Title: An elementary proof that the set of exceptions to the law of large numbers in Pierce expansions has full Hausdorff dimension Show Chinese title

Title: 一个关于Pierce展开中大数定律例外集具有全豪斯多夫维数的初等证明

Abstract: The digits of the Pierce expansion satisfy the law of large numbers. It is known that the Hausdorff dimension of the set of exceptions to the law of large numbers is 1. We provide an elementary proof of this fact by adapting Jun Wu's method, which was originally used for Engel expansions.
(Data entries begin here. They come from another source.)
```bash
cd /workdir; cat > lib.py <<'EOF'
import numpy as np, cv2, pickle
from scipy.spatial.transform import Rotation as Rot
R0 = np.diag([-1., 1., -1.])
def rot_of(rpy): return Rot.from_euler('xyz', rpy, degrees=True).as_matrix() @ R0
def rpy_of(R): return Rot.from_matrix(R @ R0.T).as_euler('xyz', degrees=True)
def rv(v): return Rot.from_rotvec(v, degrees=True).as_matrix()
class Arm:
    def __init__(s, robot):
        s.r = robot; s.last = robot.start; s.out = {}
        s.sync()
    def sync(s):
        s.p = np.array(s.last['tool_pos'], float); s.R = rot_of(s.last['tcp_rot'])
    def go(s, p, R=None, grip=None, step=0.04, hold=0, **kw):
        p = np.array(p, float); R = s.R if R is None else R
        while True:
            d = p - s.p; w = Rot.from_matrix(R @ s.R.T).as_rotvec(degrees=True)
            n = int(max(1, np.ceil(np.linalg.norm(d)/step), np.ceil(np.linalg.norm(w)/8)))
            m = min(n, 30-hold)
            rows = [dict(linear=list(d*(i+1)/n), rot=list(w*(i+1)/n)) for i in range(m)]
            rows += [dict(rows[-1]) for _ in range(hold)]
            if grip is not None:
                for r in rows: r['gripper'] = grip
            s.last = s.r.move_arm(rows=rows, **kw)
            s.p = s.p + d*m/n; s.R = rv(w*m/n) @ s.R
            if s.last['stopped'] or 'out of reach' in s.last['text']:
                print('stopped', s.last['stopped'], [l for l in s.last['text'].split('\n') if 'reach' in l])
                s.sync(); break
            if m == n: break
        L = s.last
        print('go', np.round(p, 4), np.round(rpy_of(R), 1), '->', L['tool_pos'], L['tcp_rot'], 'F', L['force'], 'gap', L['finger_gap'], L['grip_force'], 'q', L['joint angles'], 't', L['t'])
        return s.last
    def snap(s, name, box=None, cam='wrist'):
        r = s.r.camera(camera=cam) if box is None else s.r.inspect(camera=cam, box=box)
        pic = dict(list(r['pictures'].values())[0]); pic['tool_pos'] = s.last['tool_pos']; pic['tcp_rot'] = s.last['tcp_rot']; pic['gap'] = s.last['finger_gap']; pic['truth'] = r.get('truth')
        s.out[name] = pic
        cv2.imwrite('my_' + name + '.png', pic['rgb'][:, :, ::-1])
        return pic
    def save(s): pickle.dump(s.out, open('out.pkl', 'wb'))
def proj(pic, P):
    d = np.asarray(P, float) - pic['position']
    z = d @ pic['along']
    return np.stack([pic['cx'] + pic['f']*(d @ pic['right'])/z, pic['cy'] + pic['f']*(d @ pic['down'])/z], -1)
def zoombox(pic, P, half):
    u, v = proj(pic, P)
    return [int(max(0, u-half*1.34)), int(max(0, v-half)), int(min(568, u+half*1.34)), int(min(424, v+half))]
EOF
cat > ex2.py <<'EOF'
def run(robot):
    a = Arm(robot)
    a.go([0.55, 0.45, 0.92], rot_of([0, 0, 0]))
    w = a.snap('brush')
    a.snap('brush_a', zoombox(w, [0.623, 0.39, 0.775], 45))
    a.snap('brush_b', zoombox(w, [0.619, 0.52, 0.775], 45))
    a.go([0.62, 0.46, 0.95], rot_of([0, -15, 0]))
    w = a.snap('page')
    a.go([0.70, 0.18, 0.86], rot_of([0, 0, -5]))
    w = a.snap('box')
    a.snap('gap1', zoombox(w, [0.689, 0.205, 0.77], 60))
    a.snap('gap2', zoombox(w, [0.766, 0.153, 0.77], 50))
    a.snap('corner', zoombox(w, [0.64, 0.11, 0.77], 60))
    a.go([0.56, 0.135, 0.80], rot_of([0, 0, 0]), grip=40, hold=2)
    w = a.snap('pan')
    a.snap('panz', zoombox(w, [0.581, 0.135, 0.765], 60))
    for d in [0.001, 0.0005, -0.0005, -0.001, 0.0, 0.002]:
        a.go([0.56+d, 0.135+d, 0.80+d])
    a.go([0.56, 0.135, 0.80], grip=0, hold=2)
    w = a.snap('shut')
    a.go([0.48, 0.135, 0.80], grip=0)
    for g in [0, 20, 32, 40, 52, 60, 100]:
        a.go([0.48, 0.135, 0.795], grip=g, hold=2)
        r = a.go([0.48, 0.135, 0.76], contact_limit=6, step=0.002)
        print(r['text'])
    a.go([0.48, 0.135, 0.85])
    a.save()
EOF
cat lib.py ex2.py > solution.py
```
Our approach emphasizes the fractal nature of exceptional sets and avoids advanced machinery, thereby relying instead on explicit sequences and constructive techniques. Furthermore, our method opens the possibility of extending similar analyses to other real number representation systems, such as the Engel, L\"uroth, and Sylvester expansions, thus paving the way for further explorations in metric number theory and fractal geometry. Show Chinese abstract

Abstract: Pierce展开的数字满足大数定律。 已知大数定律例外集的Hausdorff维数为1。 我们通过适应Jun Wu最初用于Engel展开的方法，提供了一个简单的证明。 我们的方法强调了例外集的分形性质，并避免使用高级工具，而是依赖于显式序列和构造技术。 此外，我们的方法为将类似的分析扩展到其他实数表示系统（如Engel、Lüroth和Sylvester展开）提供了可能性，从而为度量数论和分形几何的进一步探索铺平了道路。